Cari utenti di webOS Italia,

Nel corso degli ultimi mesi si è parlato moltissimo all’interno della community webOS riguardo il futuro di webOS. Sappiamo tutti che HP sta per rilasciare Open webOS per la fine dell’anno, e che OpenMobile risolverà il problema dell’ecosistema fornendoci la possibilità di eseguire applicazioni Android, ma quello che molti si chiedono è… poi? Alcuni inevitabilmente hanno risposto: “il nulla”.Open webOS sarà morto all’arrivo e non vedremo mai nuovo hardware per esso, quindi inevitabilmente tutti noi dovremmo semplicemente accettare questo dato di fatto e fare una scelta tra iOS, Android o Windows Phone.

Un paio di mesi fa, piuttosto che essere contenti di rimanenere semplicemente a discutere su queste preoccupazioni vecchie e noiose, alcuni di noi (da tutto il mondo) si sono riuniti e hanno cominciato a parlare di quello che noi, come comunità di utenti che sanno apprezzare quello che abbiamo nella piattaforma webOS, potrebbe possibilmente fare per prendere tutta la faccenda in mano. Da subito ci siamo resi conto che non eravamo disposti a sederci e ad aspettare per il meglio dietro le quinte, ma piuttosto che avremmo usato il nostro tempo, competenze e risorse nel tentativo di mantenere e favorire la crescita degli utenti webOS.

Ma cosa vuol dire questo? Vuol dire affrontare le carenze di webOS stesso. Significa avere un dialogo costante con la più grande comunità di utenti di sempre, per quanto riguarda le carenze di webOS e lavorare per aggiungere nuove funzionalità e correggere i bug fastidiosi. E, in ultima analisi, significa aumentare la selezione di dispositivi che possono essere eseguiti su webOS – per prima cosa eseguendo una serie di porting su nuovo hardware auspicabile e già disponibile sul mercato ed eventualmente a lungo termine, lavorando con un preciso produttore, di introdurre una linea di dispositivi webOS personalizzati.

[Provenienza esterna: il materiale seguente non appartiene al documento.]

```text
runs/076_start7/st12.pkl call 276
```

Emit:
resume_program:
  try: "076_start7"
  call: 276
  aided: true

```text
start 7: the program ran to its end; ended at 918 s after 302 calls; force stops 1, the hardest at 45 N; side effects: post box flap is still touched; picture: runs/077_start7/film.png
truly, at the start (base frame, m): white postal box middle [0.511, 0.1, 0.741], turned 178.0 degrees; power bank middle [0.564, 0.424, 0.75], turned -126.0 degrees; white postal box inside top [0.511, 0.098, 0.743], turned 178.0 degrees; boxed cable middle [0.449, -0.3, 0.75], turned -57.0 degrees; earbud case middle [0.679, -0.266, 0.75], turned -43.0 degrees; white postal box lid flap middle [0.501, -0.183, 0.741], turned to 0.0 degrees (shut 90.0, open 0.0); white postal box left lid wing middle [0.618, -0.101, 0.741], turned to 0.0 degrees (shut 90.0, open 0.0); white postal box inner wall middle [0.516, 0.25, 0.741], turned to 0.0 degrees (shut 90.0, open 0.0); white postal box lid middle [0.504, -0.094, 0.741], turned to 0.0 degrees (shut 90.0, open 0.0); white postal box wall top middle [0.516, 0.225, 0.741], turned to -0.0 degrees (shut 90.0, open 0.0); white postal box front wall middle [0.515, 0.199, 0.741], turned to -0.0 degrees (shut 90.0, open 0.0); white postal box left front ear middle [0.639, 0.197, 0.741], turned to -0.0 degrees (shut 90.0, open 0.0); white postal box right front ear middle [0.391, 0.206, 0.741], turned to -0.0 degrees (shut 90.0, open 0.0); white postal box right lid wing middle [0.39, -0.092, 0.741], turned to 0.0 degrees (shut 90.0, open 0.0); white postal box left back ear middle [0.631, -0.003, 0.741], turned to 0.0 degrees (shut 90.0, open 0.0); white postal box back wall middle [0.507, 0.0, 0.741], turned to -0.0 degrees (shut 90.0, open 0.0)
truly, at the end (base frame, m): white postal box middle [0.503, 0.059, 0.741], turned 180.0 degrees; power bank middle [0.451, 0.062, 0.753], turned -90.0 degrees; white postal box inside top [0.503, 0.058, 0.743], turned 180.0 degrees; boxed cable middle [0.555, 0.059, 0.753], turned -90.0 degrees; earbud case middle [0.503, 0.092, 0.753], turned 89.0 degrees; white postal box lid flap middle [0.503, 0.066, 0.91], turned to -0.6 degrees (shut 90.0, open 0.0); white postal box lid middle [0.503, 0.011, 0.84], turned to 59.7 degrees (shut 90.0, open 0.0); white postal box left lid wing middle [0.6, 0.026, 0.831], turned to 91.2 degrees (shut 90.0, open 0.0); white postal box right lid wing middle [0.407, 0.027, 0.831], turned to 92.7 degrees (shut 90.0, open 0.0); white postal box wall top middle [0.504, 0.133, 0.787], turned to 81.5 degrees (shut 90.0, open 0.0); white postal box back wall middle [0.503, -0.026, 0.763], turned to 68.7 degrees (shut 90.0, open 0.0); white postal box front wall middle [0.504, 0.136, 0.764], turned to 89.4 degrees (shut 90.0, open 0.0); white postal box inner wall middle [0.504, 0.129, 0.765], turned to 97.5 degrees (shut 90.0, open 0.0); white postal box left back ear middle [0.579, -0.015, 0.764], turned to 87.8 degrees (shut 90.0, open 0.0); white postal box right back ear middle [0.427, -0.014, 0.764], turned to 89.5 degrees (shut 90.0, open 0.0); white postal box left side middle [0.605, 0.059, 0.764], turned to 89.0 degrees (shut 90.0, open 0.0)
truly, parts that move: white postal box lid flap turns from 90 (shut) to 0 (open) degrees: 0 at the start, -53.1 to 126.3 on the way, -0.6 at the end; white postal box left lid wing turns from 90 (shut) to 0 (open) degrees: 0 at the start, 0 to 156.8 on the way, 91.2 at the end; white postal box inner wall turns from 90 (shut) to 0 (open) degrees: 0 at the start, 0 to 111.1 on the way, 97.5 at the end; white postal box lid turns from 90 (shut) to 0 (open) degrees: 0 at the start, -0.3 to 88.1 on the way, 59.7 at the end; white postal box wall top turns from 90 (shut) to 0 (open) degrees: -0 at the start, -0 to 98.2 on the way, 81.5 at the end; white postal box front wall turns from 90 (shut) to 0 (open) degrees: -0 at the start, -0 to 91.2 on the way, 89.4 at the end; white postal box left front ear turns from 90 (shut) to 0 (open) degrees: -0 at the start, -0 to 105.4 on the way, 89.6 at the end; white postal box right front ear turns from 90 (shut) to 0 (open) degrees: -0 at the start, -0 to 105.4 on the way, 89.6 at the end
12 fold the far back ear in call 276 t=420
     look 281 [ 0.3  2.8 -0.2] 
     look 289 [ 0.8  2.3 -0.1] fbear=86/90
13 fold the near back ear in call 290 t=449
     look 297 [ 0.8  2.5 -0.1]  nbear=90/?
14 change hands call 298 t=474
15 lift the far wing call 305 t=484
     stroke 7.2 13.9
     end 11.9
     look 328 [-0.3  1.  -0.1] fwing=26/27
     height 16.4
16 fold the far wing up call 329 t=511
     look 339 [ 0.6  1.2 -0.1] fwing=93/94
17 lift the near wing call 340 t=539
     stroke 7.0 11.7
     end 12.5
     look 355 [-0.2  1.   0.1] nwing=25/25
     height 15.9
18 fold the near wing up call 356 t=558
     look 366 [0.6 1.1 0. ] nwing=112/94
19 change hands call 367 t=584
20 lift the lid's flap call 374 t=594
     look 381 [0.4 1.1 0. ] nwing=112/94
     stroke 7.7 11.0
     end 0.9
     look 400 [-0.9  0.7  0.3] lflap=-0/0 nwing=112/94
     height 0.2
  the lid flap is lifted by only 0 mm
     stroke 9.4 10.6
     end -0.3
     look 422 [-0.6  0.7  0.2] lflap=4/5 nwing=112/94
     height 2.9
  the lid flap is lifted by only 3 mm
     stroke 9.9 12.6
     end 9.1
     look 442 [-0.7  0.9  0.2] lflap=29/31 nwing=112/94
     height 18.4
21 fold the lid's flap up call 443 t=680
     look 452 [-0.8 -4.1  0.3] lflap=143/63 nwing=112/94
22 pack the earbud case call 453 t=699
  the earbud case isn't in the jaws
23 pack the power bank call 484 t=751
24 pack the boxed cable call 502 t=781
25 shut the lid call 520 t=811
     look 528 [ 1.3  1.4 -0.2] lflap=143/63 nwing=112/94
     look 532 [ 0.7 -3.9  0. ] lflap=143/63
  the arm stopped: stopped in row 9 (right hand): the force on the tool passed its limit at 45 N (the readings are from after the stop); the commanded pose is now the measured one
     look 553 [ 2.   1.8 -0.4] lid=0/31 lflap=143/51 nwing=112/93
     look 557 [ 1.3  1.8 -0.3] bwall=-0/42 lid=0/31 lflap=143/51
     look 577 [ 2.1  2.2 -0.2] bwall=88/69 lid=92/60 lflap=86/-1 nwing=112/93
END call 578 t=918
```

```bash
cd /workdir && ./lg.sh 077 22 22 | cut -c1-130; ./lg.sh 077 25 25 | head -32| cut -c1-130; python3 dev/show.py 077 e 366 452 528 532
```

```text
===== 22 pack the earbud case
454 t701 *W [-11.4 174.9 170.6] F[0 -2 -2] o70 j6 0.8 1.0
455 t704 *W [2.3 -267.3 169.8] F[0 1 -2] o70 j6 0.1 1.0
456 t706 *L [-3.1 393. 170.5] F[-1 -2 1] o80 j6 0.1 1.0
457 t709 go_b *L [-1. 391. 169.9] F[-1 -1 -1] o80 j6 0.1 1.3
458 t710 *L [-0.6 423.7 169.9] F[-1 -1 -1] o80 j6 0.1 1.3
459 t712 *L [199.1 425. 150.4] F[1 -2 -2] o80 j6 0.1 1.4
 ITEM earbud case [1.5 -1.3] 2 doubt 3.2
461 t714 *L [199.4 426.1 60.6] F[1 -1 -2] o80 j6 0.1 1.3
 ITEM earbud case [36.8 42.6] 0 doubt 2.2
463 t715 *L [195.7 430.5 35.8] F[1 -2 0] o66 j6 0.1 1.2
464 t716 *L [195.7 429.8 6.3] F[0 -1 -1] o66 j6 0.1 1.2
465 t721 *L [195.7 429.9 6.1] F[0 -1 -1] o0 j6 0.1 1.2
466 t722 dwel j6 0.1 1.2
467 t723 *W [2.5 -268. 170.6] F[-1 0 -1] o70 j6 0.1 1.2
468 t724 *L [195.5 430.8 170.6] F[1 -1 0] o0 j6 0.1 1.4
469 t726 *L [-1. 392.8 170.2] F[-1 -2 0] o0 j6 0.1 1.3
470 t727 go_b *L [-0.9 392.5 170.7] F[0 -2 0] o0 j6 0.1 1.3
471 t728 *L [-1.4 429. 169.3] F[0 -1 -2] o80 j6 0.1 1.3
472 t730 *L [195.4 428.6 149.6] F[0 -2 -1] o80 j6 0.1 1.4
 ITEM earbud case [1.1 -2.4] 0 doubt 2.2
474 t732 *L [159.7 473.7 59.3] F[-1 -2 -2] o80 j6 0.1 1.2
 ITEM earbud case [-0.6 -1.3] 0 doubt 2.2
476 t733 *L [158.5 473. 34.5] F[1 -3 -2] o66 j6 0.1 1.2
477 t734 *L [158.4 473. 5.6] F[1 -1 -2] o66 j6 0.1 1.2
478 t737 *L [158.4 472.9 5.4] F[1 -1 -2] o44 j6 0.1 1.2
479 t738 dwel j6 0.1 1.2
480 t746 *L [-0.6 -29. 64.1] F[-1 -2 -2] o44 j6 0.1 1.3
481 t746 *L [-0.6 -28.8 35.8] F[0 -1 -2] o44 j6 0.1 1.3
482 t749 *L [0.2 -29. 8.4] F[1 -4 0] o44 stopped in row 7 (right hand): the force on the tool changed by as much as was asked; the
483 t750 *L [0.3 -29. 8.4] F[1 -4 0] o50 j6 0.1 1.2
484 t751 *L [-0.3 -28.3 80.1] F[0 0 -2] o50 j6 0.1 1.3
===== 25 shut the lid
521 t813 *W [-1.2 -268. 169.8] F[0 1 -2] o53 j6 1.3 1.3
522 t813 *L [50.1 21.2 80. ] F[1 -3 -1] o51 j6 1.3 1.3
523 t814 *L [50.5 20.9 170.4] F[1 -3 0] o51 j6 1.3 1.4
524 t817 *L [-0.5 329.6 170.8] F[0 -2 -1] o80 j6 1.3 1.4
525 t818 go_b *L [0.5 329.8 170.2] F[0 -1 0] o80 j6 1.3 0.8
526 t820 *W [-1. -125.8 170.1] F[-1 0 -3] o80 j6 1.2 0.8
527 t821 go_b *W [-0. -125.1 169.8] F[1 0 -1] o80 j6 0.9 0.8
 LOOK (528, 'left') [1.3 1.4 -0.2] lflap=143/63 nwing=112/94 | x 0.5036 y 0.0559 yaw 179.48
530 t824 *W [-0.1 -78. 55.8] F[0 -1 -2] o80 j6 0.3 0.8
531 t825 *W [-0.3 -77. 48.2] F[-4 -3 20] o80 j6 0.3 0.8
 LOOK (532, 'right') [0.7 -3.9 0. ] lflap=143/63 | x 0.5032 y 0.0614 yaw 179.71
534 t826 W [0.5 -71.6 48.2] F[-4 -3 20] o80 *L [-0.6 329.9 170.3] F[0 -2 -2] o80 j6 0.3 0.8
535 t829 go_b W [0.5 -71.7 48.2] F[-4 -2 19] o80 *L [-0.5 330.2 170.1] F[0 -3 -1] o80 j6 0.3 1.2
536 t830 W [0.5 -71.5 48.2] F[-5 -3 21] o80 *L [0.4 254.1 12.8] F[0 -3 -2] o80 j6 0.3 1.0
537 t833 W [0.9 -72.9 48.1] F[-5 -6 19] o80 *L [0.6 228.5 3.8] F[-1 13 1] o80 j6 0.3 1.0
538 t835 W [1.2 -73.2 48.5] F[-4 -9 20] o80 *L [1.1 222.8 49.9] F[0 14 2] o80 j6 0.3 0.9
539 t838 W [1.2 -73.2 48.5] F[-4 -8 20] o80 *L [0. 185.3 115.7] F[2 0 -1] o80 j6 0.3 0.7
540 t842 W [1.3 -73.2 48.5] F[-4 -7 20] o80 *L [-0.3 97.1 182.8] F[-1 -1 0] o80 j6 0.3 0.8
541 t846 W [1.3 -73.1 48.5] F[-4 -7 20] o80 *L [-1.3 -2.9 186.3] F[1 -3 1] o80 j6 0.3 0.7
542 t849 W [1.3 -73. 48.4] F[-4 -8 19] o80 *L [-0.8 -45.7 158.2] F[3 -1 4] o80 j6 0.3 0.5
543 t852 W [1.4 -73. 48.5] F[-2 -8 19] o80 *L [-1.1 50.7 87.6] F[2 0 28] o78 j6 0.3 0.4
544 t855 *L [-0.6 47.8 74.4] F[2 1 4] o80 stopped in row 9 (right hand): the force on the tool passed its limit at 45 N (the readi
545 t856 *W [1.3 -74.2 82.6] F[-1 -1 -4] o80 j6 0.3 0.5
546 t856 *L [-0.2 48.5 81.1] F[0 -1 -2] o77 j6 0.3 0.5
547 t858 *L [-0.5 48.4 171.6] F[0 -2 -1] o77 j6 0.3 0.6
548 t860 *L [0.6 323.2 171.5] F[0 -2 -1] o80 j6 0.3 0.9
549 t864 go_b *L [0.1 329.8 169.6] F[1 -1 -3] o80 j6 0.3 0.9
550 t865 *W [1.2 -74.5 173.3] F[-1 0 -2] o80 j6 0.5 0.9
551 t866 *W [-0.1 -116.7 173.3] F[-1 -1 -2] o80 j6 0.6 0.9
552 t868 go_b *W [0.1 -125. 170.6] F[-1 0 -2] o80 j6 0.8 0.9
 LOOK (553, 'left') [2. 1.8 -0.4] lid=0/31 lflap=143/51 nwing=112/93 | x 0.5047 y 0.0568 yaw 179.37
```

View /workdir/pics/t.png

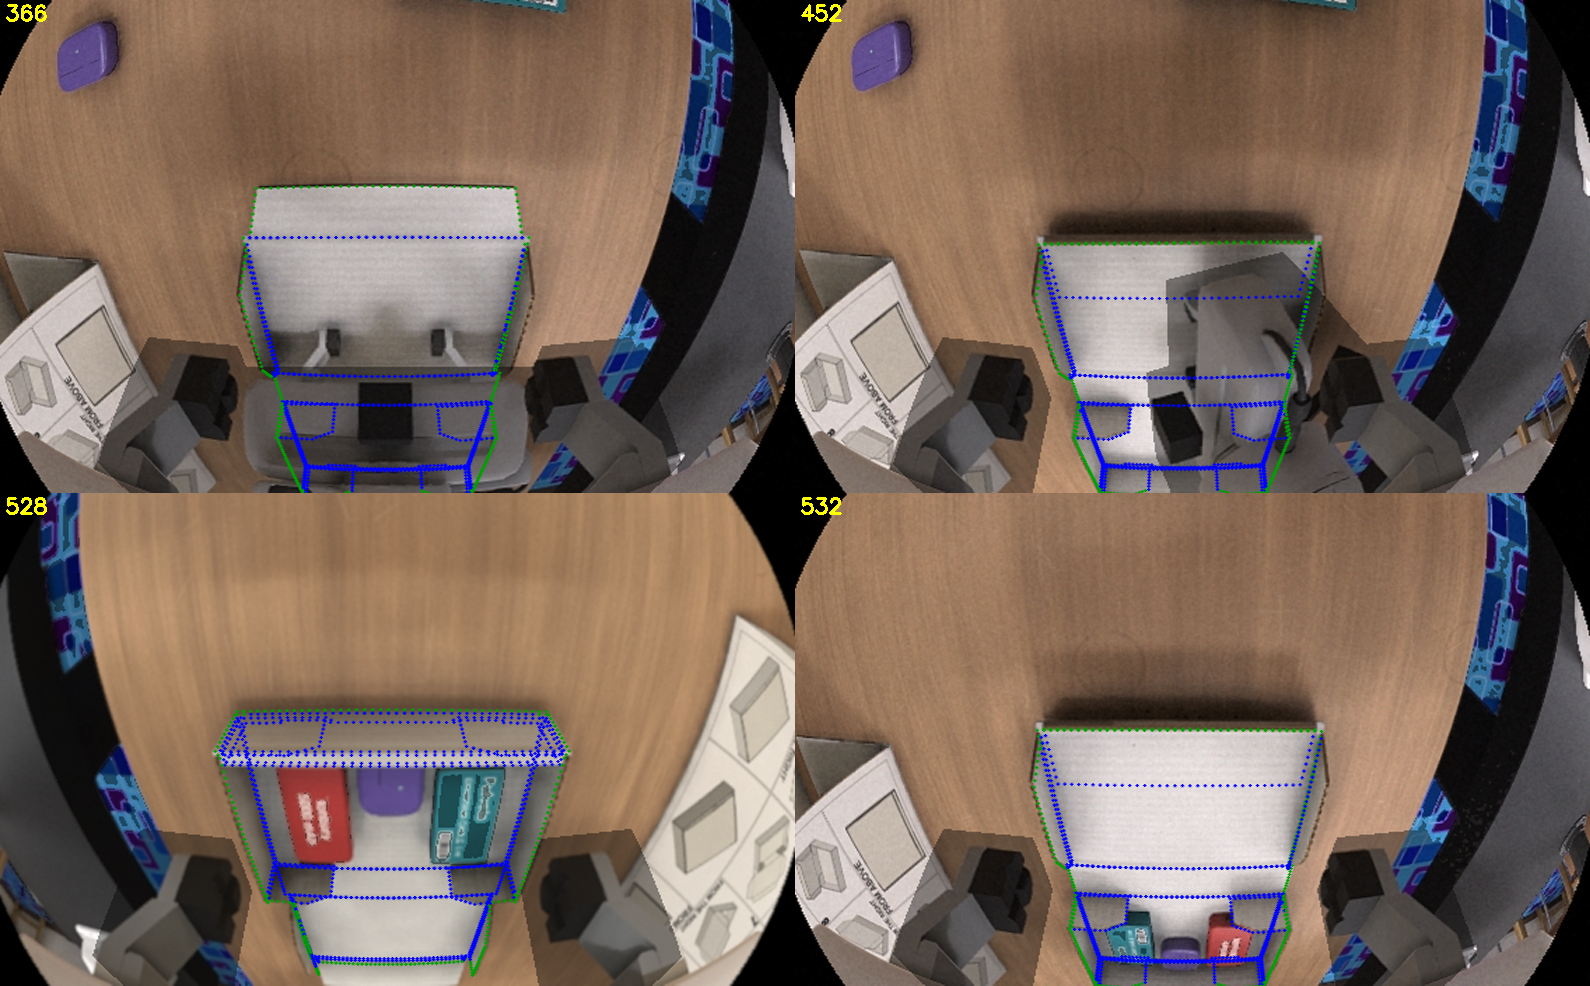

Naturalmente, alcuni sostengono che i nostri obiettivi sono troppo ambiziosi, che richiedono più esperienza di quella che saremo in grado di trovare nella community, o più denaro di quanto siamo in grado di recuperare. Dopo aver esaminato a fondo tali problematiche, nel corso degli ultimi due mesi, dobbiamo affermare che si sbagliano. Anche se ciò richiederà uno sforzo straordinario, molto probabilmente lo sforzo più grande che sia stato mai intrapreso da una community come la nostra, e certamente ci vorrà del tempo, abbiamo deliberato sul fatto che possiamo farlo, e lo faremo. L’unica domanda che rimane è: quanti di voi si uniranno allo sforzo?

Al momento, abbiamo riunito un piccolo gruppo che consiste di un paio di ingegneri e sviluppatori, insieme con il supporto di persone con esperienza nella gestione IT, grafica, gestione aziendale, pubblicazione. E’ inutile dire che abbiamo bisogno di più persone: abbiamo bisogno di te. Questo intervento è il nostro invito aperto a chiunque sia interessato a far parte di questo sforzo. Per partecipare, inviaci una breve email a volunteers@phxdevices.com.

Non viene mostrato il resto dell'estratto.